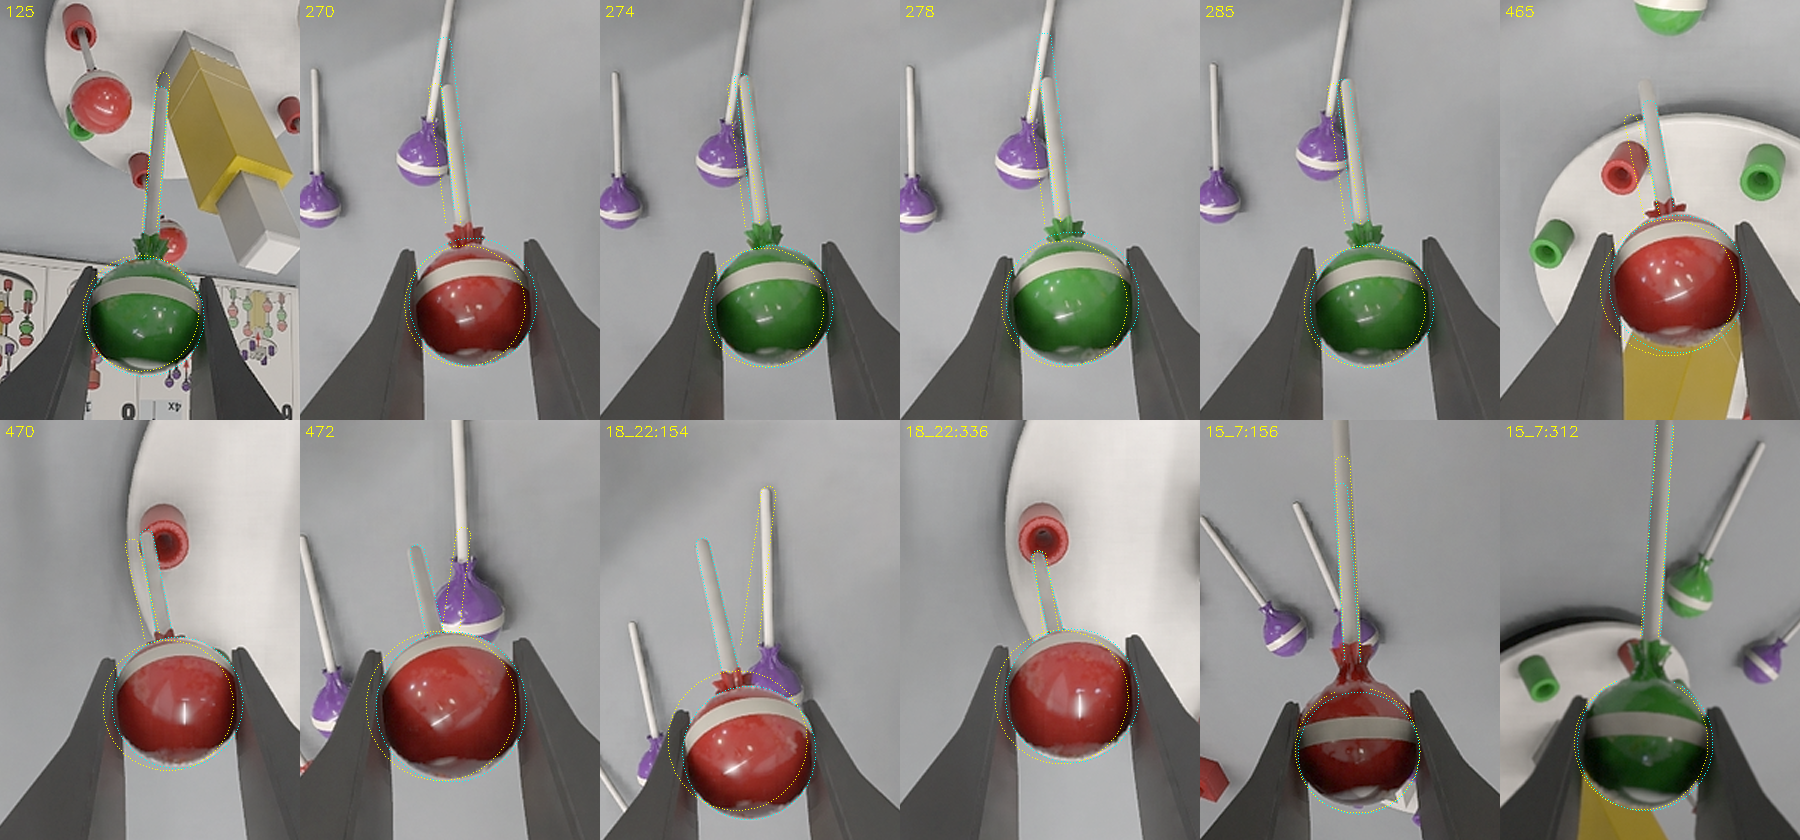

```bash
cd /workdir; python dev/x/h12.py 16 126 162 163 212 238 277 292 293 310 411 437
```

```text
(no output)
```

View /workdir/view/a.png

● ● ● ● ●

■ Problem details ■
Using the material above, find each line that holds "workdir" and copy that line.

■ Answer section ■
cd /workdir; python dev/x/h12.py 16 126 162 163 212 238 277 292 293 310 411 437
View /workdir/view/a.png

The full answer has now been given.